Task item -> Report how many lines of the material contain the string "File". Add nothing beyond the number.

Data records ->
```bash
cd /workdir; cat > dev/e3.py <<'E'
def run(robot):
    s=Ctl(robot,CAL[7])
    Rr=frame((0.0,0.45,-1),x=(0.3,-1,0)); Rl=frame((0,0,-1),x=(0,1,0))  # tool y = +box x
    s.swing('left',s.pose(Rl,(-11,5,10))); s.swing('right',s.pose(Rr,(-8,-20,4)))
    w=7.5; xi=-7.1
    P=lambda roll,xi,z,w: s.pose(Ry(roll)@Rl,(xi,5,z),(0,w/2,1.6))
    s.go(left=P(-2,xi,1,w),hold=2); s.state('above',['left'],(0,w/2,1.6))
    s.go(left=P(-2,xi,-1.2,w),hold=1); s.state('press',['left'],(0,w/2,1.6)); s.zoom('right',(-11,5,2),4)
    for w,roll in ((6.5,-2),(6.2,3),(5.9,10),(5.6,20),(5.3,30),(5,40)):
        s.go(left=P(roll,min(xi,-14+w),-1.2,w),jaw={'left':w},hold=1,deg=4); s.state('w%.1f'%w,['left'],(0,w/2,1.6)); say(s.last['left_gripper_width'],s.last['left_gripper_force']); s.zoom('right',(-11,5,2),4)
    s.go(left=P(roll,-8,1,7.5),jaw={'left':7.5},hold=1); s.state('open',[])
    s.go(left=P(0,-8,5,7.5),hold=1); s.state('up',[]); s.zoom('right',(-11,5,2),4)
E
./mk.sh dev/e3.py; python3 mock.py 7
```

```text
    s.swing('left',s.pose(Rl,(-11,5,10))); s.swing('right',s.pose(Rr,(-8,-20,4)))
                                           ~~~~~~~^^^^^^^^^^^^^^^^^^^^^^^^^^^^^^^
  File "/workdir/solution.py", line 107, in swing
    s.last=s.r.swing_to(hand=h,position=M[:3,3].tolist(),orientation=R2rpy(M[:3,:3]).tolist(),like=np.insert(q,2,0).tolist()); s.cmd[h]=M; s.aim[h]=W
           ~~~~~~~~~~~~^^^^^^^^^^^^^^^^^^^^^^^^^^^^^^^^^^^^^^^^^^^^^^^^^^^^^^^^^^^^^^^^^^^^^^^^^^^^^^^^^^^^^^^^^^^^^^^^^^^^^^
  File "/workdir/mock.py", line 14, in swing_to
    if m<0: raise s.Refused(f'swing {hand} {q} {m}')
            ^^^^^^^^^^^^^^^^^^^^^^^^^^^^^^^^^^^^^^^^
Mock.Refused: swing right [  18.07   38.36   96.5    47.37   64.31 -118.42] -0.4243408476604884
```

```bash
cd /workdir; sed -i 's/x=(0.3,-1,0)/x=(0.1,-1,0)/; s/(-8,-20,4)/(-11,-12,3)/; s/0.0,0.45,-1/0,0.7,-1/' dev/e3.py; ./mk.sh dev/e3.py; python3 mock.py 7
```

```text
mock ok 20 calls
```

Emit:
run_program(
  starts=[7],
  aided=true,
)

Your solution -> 2